Para a análise de qualidade de panificação, o volume de grãos das três repetições de cada genótipo foi misturado e homogeneizado para obtenção de uma amostra composta. As amostras foram analisadas, para qualidade de panificação, no Laboratório de Cereais do Centro de Pesquisa em Alimentação da Universidade de Passo Fundo. As características viscoelásticas da farinha de trigo foram mensuradas em alveógrafo Chopin, modelo NG, conforme a AACC (1995), método no 54-30. Esse teste avalia a capacidade de absorção de água pelas proteínas formadoras de glúten e a capacidade de retenção do gás carbônico. Entre os parâmetros avaliados na alveografia, apenas a força de glúten (W) foi considerado para análise; esse caractere representa o trabalho mecânico necessário para expandir a massa até a ruptura e é expresso em 10-4 Joules. A concentração proteica dos grãos (CPG) foi determinada por espectrometria de infravermelho próximo (NIR), com aparelho Infratec Foss 1240, conforme o método nº 38-12 da AACC (1995). O volume de sedimentação na presença de SDS (dodecil sulfato de sódio) foi determinado de acordo com o método descrito por Peña & Amaya (1985). O rendimento de proteína (RP) foi obtido a partir da multiplicação do rendimento de grãos pela concentração proteica dos grãos, de acordo com a expressão: 𝑅𝑃=𝑅𝐺𝑘𝑔ℎ𝑎−1×𝐶𝑃𝐺(%).

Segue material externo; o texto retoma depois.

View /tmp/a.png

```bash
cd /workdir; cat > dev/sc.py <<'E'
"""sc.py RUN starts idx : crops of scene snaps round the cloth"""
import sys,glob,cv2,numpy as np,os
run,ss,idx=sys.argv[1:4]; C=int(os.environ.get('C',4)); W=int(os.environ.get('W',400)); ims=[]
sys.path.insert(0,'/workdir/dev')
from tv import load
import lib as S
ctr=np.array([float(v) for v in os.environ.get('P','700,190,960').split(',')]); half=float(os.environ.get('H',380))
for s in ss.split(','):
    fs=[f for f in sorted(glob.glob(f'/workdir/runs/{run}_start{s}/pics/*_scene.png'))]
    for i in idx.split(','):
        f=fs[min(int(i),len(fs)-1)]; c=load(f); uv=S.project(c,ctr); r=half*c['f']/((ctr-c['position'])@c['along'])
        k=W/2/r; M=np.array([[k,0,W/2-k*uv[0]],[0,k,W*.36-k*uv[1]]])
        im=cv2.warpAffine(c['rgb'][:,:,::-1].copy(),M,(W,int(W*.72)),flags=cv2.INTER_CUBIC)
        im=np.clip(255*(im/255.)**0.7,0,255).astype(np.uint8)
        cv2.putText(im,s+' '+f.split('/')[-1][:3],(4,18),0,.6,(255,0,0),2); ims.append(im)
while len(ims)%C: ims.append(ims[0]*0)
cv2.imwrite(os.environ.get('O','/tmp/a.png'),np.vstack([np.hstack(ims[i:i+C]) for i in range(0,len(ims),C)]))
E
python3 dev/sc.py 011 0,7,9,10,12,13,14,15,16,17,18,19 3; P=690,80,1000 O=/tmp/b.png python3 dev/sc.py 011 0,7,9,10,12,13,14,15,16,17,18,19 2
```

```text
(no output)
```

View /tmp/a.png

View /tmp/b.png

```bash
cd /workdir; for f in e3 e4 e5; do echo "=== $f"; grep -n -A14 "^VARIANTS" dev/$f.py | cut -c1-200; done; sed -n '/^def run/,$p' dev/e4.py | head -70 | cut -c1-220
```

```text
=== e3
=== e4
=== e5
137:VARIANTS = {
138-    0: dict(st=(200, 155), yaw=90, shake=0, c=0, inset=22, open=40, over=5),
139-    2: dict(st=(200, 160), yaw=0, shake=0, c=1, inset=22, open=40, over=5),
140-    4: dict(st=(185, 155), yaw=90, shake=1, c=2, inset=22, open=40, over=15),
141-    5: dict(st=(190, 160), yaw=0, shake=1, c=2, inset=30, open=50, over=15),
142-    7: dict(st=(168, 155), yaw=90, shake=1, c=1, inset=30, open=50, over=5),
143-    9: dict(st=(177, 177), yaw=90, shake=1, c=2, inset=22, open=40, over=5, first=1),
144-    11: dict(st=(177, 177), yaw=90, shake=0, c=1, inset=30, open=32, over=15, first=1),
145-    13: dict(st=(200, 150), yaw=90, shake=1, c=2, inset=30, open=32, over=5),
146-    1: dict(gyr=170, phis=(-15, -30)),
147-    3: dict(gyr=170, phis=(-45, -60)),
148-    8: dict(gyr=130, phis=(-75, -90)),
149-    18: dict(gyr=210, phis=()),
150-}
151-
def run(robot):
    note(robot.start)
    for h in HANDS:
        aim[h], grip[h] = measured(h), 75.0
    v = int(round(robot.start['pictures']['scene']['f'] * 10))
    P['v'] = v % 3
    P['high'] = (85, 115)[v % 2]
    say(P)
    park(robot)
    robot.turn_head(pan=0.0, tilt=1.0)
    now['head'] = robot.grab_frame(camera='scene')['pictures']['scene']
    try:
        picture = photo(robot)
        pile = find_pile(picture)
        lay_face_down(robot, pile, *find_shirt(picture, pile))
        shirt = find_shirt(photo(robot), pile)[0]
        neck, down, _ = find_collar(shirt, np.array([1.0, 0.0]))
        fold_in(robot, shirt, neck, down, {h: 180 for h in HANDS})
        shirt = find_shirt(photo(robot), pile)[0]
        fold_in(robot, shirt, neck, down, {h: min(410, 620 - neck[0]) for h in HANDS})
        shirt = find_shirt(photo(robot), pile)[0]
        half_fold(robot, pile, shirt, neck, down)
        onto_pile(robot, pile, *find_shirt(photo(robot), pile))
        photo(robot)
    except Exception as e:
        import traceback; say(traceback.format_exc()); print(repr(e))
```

Por causa da prática usual de descarte de linhagens inferiores, e adição de novas nos anos seguintes, grupos diferentes de genótipos foram avaliados em 2010 e 2011. Dessa forma, fez-se necessário analisar individualmente os dados de cada ano.

A análise AMMI1(Additive Main Effects and Multiplicative Interaction) foi utilizada para estimar a contribuição relativa dos efeitos principais de ambiente, genótipo e da interação genótipo × ambiente. Essa análise considera somente o primeiro eixo de cada componente principal (CP1) e o rendimento de cada genótipo, em cada ambiente (Yij ), e foi obtida pela equação: 𝑌𝑖𝑗= 𝑌𝑖+ (𝐼𝑃𝐶𝐴1)𝑖(𝐼𝑃𝐶𝐴1)𝑗, em que Yi é a média do genótipo em todos os ambientes; IPCA1i é a pontuação do genótipo i no primeiro eixo principal da interação (𝐼𝑃𝐶𝐴1), estimado pela análise de componentes principais; IPCA1j é a pontuação do ambiente j, sobre o mesmo eixo (𝐼𝑃𝐶𝐴1). Desta forma, o rendimento de cada genótipo em cada ambiente (Yij ), é representado como uma função linear simples da pontuação ambiental (𝐼𝑃𝐶𝐴1)𝑗, isto é, uma equação reta de intercepção (IPCA1)i (Camargo-Buitrago et al., 2011).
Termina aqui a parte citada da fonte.